DHT Holdings and Lear Volatility Contrast

   Predicted Return Density   
       Returns  

Pair Trading with DHT Holdings and Lear

The main advantage of trading using opposite DHT Holdings and Lear positions is that it hedges away some unsystematic risk. Because of two separate transactions, even if DHT Holdings position performs unexpectedly, Lear can make up some of the losses. Pair trading also minimizes risk from directional movements in the market. For example, if an entire industry or sector drops because of unexpected headlines, the short position in Lear will offset losses from the drop in Lear's long position.
The idea behind DHT Holdings and Lear Corporation pairs trading is to make the combined position market-neutral, meaning the overall market's direction will not affect its win or loss (or potential downside or upside).

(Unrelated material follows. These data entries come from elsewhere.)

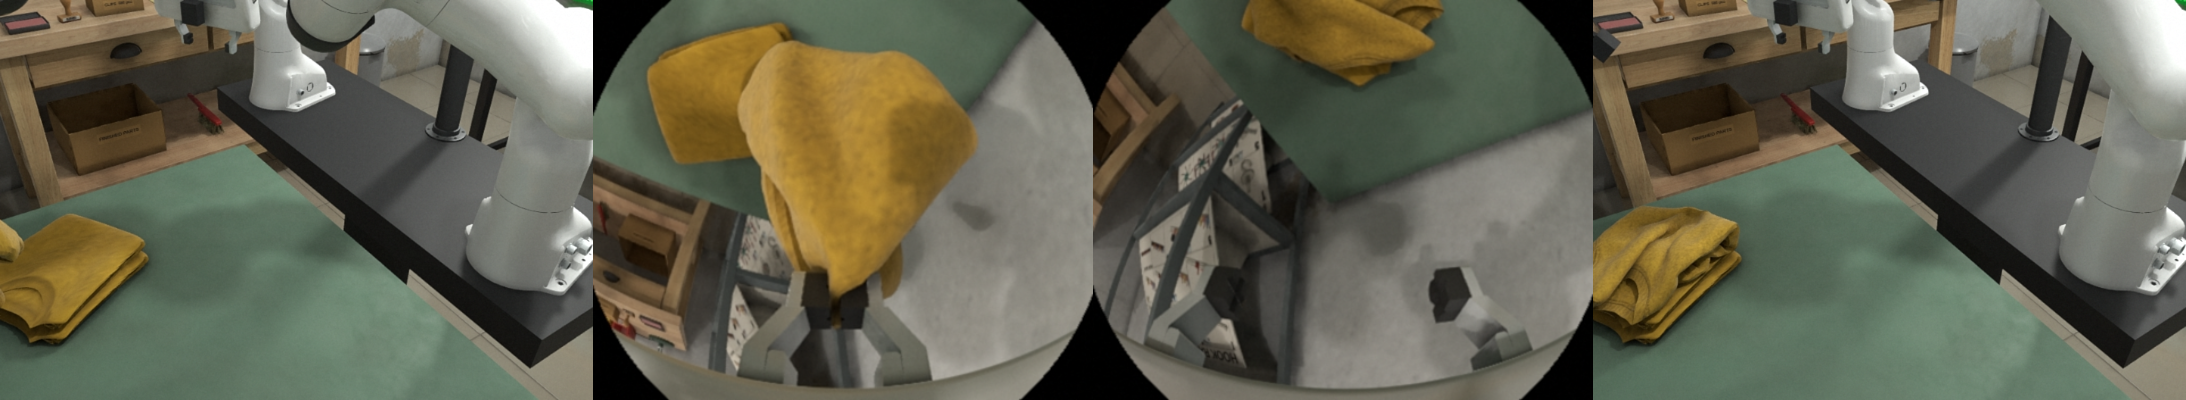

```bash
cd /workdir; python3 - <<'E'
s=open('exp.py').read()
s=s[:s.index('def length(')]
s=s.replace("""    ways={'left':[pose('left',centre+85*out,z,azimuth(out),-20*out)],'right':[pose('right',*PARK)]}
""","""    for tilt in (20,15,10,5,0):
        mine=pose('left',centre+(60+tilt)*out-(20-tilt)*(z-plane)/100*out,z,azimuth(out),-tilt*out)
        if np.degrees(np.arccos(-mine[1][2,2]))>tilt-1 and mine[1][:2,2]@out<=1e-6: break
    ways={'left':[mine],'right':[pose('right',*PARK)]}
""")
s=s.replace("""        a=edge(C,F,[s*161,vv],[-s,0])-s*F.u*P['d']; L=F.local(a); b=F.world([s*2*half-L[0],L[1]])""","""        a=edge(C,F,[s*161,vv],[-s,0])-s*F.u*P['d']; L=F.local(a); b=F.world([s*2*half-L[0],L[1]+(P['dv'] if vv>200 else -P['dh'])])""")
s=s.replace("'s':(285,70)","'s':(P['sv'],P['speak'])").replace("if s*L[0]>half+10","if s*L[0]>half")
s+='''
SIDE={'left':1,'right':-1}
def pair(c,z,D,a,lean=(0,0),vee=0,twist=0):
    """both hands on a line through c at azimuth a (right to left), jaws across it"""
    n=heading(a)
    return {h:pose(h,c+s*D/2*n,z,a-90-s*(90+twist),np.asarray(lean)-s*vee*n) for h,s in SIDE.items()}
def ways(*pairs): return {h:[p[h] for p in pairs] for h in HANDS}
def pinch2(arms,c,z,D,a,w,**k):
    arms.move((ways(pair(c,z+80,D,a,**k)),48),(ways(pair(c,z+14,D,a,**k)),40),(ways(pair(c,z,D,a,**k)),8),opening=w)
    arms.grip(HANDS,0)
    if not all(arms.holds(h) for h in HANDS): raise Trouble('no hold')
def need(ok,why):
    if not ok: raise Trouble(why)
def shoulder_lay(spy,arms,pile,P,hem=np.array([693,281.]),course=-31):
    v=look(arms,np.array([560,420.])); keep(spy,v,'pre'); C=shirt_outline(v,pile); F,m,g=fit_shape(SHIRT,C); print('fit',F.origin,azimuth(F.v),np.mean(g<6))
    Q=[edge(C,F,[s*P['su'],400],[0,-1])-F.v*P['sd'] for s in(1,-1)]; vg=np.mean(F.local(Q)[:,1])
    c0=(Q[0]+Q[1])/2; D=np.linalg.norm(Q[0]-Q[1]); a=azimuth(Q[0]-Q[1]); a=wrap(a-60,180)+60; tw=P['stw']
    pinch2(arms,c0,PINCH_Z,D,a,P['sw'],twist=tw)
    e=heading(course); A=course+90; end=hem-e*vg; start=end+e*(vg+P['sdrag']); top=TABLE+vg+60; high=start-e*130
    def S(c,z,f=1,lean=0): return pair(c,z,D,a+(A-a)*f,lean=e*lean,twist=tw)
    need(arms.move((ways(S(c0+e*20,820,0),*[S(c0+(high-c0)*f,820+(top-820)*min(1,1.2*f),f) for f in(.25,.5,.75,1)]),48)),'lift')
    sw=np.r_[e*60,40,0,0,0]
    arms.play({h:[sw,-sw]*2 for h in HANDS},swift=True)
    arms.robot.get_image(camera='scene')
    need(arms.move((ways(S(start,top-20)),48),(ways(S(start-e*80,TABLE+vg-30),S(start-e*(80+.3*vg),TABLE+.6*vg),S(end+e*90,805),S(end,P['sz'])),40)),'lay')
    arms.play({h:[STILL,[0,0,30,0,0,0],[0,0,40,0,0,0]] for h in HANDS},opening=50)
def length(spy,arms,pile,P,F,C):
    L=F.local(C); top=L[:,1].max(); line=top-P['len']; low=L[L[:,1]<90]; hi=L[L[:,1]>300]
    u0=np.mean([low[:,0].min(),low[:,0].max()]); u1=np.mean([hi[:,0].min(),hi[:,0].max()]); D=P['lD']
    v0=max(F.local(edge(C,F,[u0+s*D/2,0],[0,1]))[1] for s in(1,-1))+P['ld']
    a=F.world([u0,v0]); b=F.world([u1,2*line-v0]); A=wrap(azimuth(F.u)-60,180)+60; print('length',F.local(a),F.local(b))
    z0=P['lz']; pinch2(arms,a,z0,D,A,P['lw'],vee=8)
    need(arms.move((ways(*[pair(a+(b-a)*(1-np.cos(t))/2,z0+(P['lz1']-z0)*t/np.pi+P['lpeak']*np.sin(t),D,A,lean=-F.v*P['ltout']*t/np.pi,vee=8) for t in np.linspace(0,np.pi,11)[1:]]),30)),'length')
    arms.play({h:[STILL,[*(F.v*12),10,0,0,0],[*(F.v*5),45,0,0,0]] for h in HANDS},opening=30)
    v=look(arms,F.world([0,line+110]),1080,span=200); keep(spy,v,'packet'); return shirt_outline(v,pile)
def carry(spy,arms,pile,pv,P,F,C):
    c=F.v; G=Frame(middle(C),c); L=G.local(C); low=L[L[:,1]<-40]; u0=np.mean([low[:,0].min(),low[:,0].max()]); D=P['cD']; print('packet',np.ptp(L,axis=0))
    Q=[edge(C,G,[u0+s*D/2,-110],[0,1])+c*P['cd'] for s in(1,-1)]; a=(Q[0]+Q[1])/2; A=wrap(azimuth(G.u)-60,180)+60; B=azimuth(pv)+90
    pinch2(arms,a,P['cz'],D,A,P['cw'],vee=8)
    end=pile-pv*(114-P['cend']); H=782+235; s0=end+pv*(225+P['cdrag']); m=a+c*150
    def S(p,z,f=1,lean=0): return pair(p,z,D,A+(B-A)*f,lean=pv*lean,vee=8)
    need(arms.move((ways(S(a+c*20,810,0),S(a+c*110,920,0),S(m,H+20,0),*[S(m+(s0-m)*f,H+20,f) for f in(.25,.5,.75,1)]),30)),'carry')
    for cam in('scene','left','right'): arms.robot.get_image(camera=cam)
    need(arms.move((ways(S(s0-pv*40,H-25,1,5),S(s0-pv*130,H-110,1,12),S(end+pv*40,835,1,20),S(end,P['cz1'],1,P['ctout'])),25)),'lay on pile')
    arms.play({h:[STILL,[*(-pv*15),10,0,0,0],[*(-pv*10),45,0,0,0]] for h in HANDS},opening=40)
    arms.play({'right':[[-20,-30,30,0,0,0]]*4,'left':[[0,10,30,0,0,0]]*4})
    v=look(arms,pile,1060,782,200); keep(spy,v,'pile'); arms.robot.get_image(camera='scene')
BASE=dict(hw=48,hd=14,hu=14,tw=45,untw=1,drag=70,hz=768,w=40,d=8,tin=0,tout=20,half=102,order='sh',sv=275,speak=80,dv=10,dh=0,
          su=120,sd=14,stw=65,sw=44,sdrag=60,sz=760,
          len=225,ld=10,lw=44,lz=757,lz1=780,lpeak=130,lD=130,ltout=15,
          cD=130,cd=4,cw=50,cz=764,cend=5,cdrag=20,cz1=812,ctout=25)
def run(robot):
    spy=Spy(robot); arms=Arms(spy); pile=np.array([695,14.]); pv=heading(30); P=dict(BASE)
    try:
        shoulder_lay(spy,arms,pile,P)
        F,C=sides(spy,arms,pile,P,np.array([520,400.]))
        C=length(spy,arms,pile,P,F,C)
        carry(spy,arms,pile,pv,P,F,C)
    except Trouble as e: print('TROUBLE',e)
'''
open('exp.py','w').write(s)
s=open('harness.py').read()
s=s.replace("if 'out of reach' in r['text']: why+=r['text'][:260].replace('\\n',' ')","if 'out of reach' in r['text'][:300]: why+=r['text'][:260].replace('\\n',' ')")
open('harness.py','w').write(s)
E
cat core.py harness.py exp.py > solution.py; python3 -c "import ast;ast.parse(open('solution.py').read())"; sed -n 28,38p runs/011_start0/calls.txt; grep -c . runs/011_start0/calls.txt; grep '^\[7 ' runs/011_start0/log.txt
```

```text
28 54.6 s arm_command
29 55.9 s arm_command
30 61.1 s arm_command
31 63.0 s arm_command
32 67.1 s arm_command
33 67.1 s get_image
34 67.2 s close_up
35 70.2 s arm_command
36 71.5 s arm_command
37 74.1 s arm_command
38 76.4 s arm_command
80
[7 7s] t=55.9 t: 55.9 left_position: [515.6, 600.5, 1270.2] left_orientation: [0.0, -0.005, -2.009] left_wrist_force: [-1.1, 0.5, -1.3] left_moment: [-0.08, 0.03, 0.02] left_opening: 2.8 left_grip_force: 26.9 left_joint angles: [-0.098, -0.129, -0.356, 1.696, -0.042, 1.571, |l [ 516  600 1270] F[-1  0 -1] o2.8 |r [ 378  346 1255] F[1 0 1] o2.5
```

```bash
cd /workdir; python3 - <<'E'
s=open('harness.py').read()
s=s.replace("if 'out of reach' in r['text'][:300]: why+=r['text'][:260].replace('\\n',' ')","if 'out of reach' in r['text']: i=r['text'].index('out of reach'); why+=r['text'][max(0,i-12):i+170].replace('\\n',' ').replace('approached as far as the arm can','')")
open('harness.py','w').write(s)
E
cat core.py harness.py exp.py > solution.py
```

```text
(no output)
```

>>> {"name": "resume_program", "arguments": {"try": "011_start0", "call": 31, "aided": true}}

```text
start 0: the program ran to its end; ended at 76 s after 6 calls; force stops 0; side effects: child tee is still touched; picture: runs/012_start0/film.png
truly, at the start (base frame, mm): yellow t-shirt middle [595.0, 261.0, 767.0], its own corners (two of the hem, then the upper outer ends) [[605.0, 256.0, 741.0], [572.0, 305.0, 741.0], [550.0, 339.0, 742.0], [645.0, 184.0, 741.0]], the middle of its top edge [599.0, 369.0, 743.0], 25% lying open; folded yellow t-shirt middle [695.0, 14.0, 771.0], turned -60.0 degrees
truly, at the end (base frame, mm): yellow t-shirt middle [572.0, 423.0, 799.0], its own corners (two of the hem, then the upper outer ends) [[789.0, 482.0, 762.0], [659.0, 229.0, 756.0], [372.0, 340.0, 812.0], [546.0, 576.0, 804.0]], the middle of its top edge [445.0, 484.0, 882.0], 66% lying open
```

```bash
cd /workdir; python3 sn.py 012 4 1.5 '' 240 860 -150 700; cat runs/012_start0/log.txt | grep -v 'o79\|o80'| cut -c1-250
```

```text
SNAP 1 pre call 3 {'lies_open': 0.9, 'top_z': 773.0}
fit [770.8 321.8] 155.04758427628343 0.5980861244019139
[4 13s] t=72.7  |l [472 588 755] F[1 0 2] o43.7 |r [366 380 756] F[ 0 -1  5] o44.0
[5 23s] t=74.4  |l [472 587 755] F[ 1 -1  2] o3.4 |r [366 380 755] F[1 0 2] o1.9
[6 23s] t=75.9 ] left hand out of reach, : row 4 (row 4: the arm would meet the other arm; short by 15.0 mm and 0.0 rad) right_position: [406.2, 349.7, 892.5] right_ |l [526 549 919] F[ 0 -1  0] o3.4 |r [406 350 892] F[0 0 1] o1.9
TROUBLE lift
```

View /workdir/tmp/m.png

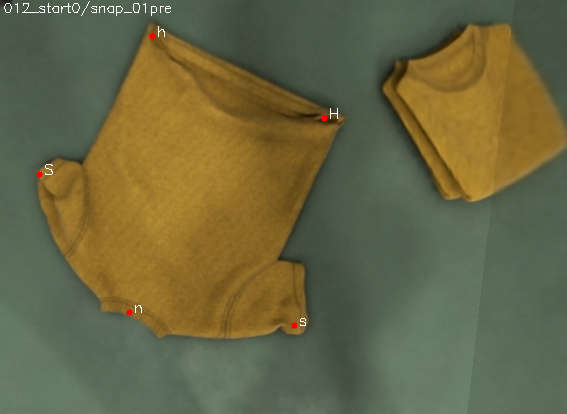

This can be achieved by designing a pairs trade with two highly correlated stocks or equities that operate in a similar space or sector, making it possible to obtain profits through simple and relatively low-risk investment.
Check out your portfolio center.
Note that this page's information should be used as a complementary analysis to find the right mix of equity instruments to add to your existing portfolios or create a brand new portfolio. You can also try the ETFs module to find actively traded Exchange Traded Funds (ETF) from around the world.